I was delighted to discover this anarchist broadside, with mysterious manuscript notations, in the California Historical Society's Kemble Collection on Western Printing and Publishing. Described by Gary F. Kurutz as the "jewel in the crown of the Society's Research Library," the Kemble Collection comprises an extraordinary diversity of materials related to printing and publishing history, including books, periodicals, type specimens, labels, and manuscript collections. Our local Type Tuesday correspondent presents gorgeous typographic specimens from the Collection each week.
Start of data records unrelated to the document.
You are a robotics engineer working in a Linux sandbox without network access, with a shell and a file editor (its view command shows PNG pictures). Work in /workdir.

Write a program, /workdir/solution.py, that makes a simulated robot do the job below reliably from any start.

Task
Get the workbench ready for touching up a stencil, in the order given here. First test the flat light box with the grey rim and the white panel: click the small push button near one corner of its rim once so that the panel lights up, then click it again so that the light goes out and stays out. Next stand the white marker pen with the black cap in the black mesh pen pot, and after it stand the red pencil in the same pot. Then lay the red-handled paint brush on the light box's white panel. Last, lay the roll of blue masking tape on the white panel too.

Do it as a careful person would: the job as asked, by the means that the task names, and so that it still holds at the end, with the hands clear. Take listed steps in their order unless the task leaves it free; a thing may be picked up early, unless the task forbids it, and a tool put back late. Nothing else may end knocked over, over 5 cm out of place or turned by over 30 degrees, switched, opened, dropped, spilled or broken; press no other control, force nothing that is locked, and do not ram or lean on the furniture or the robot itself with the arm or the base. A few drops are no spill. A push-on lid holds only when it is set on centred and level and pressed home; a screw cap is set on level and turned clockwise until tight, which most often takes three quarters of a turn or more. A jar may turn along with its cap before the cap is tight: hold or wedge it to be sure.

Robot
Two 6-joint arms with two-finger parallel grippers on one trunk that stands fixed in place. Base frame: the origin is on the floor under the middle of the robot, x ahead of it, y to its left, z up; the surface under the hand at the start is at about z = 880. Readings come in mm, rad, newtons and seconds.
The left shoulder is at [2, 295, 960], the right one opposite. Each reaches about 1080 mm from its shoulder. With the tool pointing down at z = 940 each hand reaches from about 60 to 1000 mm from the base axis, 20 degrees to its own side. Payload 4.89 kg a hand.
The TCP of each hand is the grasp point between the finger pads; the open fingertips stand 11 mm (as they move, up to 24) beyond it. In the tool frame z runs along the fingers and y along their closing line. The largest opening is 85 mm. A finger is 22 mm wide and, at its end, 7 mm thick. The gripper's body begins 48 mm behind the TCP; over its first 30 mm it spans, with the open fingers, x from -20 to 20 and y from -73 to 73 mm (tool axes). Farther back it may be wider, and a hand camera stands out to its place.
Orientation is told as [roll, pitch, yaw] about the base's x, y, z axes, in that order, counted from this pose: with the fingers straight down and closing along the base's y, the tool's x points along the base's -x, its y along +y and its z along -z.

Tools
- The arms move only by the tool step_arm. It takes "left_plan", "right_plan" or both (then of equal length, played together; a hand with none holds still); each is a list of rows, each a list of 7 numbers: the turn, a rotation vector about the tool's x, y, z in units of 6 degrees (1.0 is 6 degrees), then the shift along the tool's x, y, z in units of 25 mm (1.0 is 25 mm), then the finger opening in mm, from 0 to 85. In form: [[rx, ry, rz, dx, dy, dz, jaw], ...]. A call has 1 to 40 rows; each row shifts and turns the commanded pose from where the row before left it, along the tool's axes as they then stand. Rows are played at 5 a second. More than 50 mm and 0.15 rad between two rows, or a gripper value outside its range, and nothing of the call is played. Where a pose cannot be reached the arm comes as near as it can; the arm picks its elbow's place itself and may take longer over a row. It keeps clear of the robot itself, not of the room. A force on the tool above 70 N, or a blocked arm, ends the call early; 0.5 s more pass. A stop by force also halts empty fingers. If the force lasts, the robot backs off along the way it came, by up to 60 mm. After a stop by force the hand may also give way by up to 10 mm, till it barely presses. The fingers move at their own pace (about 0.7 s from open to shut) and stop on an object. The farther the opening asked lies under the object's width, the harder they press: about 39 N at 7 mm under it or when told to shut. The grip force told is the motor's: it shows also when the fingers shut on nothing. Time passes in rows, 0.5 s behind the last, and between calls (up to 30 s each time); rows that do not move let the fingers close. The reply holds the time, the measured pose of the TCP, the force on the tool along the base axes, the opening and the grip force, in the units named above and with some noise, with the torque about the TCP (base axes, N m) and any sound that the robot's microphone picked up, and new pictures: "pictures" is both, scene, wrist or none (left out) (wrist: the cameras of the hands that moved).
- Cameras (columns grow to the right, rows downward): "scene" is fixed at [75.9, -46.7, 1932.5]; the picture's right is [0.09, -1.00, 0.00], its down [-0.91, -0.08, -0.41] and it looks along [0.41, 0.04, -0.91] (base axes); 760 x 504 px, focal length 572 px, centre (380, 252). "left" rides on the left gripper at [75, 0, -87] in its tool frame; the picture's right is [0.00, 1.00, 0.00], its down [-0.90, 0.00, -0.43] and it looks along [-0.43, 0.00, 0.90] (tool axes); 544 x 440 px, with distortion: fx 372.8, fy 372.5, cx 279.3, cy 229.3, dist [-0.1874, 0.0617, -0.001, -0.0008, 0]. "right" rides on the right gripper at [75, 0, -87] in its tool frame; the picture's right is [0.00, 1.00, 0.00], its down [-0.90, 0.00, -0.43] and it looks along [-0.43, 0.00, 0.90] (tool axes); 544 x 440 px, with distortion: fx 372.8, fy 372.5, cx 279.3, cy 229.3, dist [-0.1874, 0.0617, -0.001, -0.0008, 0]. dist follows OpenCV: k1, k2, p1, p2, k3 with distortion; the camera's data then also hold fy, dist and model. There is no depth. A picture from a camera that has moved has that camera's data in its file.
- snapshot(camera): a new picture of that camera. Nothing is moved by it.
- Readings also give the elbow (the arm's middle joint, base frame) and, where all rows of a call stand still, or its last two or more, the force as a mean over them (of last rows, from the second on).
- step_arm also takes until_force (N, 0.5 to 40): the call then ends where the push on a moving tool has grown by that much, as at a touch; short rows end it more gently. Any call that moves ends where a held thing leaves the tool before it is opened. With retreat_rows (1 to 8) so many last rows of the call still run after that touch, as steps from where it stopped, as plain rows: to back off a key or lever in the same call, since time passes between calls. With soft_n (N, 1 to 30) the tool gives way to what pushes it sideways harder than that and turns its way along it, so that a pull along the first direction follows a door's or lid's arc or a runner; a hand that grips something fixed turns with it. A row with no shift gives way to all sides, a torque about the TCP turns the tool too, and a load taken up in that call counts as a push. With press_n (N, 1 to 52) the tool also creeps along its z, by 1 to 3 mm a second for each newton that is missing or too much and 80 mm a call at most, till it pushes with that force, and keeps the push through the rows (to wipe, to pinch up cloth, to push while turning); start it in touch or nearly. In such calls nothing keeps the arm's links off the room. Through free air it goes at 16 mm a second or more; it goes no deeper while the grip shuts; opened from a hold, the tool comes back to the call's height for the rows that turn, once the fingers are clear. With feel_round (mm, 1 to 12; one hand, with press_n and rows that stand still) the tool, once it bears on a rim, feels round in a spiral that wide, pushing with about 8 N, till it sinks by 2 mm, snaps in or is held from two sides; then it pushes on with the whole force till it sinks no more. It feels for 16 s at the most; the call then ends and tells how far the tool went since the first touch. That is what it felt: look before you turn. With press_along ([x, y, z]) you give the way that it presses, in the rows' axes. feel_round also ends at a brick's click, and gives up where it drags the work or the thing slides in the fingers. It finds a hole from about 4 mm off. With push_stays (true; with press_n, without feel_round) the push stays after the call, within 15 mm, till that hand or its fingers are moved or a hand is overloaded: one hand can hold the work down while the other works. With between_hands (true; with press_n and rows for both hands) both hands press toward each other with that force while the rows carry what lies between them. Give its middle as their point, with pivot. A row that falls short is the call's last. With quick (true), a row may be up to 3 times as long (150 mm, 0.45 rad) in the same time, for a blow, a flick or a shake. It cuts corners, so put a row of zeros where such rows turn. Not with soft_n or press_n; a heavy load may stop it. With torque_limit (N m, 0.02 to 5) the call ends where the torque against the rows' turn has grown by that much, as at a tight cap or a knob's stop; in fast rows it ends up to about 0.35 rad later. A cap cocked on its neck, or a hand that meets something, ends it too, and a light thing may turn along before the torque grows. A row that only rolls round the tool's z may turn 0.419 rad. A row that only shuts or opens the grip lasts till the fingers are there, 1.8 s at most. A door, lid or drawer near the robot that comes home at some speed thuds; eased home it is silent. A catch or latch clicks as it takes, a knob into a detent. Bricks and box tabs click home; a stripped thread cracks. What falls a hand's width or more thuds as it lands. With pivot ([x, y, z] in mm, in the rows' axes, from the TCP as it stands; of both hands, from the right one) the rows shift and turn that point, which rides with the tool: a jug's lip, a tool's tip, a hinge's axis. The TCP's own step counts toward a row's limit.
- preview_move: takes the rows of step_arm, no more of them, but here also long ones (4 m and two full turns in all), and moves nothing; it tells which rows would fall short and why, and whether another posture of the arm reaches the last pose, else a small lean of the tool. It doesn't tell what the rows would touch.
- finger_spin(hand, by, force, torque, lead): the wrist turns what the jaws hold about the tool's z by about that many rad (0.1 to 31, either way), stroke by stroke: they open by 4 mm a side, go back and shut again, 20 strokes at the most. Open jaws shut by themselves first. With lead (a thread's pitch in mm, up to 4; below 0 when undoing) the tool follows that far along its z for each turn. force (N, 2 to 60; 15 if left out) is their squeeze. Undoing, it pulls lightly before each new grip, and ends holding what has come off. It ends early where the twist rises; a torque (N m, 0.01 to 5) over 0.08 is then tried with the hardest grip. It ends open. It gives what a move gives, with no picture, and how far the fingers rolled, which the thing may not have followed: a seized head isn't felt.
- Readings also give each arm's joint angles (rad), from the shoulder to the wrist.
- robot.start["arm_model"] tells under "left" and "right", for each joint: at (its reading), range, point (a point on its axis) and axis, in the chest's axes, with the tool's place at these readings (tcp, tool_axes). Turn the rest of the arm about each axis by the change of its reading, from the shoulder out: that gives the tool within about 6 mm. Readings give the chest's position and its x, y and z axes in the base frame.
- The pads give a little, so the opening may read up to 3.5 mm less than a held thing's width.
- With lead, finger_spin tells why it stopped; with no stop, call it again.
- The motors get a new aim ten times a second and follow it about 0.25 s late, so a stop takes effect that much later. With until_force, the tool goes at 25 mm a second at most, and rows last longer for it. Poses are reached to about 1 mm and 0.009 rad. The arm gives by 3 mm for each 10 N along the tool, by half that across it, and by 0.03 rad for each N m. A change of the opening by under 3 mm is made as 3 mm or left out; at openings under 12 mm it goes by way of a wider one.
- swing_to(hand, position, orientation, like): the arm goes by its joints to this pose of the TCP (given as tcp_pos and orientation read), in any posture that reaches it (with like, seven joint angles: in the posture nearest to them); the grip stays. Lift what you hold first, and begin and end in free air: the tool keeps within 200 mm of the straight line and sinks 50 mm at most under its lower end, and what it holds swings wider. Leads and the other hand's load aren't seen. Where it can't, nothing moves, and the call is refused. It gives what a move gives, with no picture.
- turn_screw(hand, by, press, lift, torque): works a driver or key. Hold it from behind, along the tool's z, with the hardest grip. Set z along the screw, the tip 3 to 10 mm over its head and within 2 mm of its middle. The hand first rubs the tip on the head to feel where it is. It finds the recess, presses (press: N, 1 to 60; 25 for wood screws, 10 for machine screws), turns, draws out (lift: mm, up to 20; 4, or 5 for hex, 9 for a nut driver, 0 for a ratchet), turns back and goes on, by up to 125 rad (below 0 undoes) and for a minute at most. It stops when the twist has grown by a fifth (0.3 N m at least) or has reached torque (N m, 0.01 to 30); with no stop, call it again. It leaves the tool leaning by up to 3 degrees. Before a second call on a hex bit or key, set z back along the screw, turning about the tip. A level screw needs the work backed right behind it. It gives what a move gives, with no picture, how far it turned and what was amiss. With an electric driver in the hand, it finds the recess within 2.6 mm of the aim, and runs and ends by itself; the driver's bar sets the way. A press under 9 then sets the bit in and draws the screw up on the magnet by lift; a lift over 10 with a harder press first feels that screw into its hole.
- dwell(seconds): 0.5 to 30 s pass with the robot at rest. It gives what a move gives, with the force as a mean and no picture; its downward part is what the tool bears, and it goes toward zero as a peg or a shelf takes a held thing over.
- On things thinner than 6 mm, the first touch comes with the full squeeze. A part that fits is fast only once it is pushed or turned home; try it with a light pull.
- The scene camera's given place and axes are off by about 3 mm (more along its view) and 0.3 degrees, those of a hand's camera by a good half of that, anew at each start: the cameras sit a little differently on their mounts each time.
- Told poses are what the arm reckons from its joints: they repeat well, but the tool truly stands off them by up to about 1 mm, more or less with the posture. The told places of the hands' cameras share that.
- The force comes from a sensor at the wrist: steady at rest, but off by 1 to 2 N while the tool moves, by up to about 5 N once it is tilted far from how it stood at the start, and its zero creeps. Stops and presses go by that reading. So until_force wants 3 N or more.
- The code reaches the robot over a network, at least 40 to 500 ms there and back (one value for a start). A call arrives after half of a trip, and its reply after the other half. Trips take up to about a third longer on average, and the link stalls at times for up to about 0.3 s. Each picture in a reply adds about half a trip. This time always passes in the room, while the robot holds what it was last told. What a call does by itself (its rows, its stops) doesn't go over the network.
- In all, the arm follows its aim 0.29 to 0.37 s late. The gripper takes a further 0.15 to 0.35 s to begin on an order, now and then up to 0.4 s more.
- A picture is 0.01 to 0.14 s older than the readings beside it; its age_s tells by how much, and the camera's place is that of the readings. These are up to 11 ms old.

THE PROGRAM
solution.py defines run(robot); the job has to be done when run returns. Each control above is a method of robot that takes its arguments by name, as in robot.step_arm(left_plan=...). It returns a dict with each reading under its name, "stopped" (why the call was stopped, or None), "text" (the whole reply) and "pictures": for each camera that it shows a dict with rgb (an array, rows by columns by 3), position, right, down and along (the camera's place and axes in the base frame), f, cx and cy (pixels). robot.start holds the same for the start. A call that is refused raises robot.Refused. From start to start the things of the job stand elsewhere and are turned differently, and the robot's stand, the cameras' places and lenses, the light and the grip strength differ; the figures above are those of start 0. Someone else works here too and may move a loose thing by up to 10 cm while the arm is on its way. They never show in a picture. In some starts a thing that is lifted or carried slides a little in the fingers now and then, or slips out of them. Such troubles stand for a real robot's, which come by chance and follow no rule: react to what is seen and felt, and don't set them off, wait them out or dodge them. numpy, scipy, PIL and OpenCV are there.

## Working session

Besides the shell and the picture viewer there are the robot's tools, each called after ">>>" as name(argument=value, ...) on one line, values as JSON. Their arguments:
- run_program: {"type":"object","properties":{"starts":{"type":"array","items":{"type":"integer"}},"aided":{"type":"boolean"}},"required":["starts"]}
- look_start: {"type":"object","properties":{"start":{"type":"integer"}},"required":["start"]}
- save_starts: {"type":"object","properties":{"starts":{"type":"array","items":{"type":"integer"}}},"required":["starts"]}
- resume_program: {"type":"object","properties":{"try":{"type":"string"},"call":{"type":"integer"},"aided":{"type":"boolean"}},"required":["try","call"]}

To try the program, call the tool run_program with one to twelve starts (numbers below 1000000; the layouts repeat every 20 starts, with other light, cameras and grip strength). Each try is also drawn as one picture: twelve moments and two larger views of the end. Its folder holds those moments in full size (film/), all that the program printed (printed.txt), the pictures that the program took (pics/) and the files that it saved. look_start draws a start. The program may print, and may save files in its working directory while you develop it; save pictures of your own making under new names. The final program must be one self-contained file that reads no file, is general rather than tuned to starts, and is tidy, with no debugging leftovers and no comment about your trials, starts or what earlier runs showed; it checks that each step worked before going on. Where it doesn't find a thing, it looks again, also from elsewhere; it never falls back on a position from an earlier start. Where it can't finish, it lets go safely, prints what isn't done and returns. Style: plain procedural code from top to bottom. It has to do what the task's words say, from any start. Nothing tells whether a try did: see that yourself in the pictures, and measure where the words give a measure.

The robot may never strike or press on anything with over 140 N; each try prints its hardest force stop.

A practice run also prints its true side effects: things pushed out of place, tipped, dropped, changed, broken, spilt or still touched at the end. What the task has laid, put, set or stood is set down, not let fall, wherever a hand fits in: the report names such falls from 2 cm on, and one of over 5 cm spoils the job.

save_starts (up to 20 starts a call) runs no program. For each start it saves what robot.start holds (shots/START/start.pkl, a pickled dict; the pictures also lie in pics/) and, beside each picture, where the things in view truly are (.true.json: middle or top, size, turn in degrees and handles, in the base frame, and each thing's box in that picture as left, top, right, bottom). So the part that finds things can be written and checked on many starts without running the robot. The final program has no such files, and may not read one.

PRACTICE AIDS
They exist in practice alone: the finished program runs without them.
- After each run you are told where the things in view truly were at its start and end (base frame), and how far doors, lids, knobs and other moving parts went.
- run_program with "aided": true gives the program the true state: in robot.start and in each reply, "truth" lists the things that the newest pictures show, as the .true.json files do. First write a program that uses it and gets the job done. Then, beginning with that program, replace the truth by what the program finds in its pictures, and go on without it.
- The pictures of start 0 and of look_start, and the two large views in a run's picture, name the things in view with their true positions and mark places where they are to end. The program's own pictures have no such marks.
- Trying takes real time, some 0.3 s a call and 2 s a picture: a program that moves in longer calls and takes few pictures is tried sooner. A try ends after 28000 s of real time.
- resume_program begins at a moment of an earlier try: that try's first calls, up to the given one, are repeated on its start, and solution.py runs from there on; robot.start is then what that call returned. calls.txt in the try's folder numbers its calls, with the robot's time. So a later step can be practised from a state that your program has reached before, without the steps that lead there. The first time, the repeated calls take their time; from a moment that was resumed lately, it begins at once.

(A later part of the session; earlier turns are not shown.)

Dated from the 1880s, this broadside was published by Patrick Joseph Healy's Antiquarian Book Store and Song Factory at 104 O'Farrell Street. Healy, to whom an entire chapter is dedicated in Robert Cowan's
Booksellers of Early San Francisco, is one of the most fascinating (and endearing) characters in the colorful book history of San Francisco. An Irish immigrant and labor activist, he earned the
animus of his comrades by vigorously defending the rights of the Chinese during the sandlot riots. He opened his first bookshop in 1883 at the address above. His shop (later known as "the Tunnel" because of its narrow dimensions) became a sort of informal, democratic salon for political discussion and debate.
The song reproduced here is laden with Messianic expectation, as is typical of the radical discourse of the period:
The weary slave in mill or mine,
The peasant and toiling herd,
Through the ages awaited the "coming sign,"
And died from "hope deferred."
"How long, oh, Lord!" they cried, "how long,"
Must we toil, and weep, and slave?"
But an answering cry for their cruel wrong
At length the heavens gave,
In a new Messiah, to loose the bands
That chained down the sons of earth;
Send joyous tidings o er sea and lands
To cheer the poor toilers' hearth.
Let all proclaim his glorious name,
Who comes, man's wrong to right,
A terror he brings to the heart of Kings—
Puissant Sir Dynamite!
In 1905, Healy and Ng Poon Chew, the editor of a Chinese daily newspaper, co-authored
A Statement for Non-Exclusion, an impassioned polemic in defense of Chinese rights. This work can also be found in the Society's collection.